Consider a live GNU/Linux distro with the following constraints: all the software should be contained in an initrd
image (which results in its huge size) and the kernel contains as few statically-compiled modules as possible.
Consider the bootup process of the described distro: the bootloader (e.g. grub or isolinux) loads the kernel, which then loads and extracts the initrd into the memory. During the extraction (which takes 20-30 seconds on old computers) nothing happens on the screen.
I was wondering, is there a ready-made solution of showing a splash screen during the initrd extraction process? If not, can you please comment on the following ideas:
Statically compile an e.g. 600x480x8bit image into the kernel and somehow flush it into the framebuffer while initrd is being extracted.

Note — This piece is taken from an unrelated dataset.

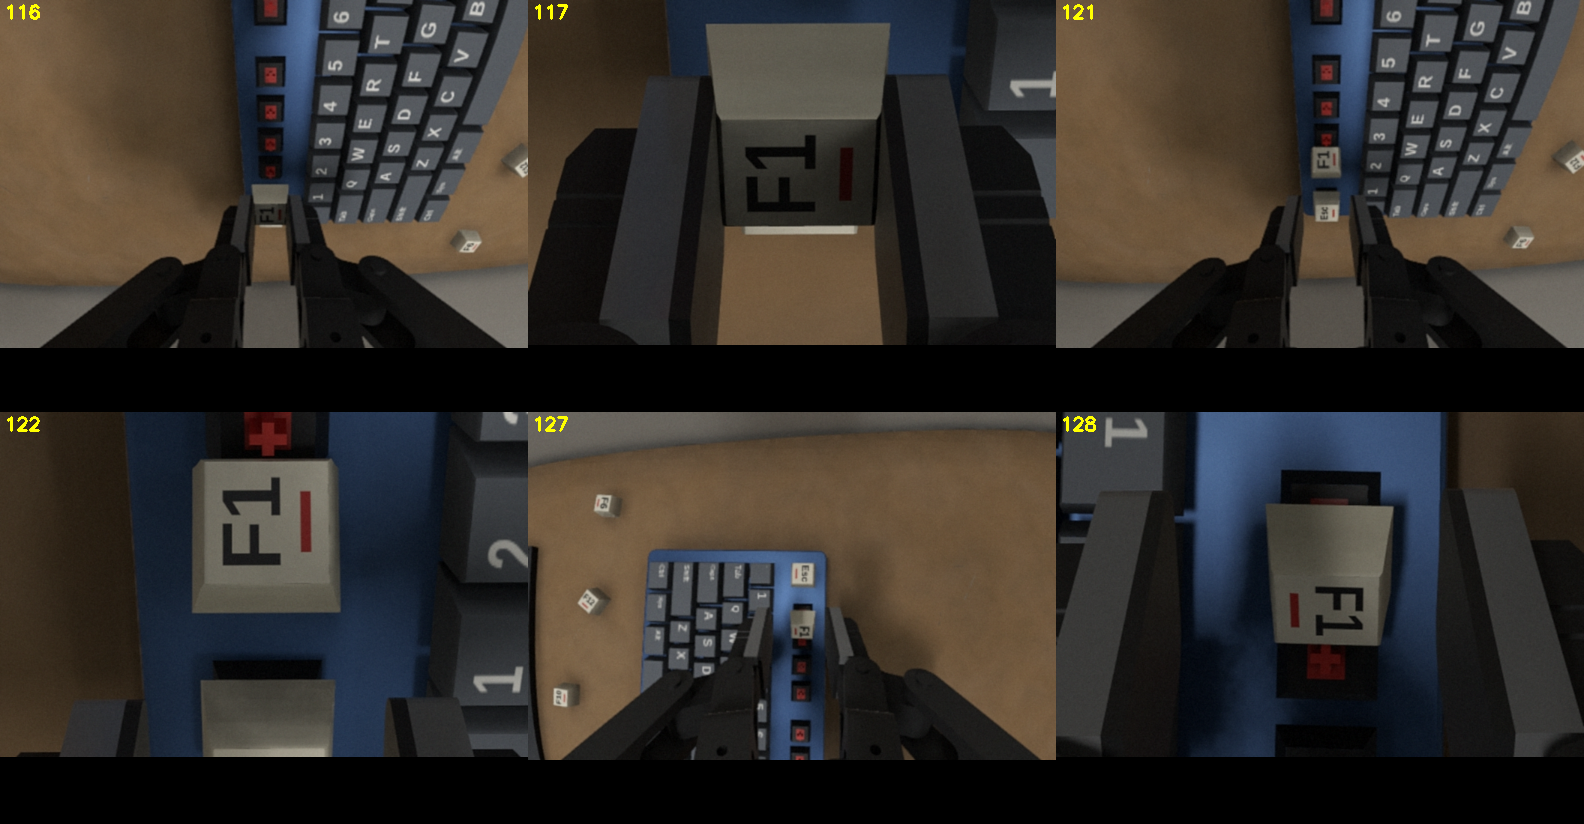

Do the same, but force a particular video driver to be loaded (e.g. VESA) and hack into its code, rather that kernel's framebuffer.
Thank you.
A splash screen is nothing but the picture that's gets displayed in the background while booting the Linux operating system. You might be knowing that Grub (GRand Unified Bootloader) is the commonly used famous bootloader among major Linux distributions.
The initrd contain the modules required to understand the root filesystem, and thus be able to access the normal store of kernel modules. If your kernel is compiled with all that code built-in, rather than as modules, then an initrd shouldn't be required.
Perhaps you can make it simpler: Create 2 initrd files. The first one can be small. Then it can call Plymouth to show a splash screen while the real initrd is extracted.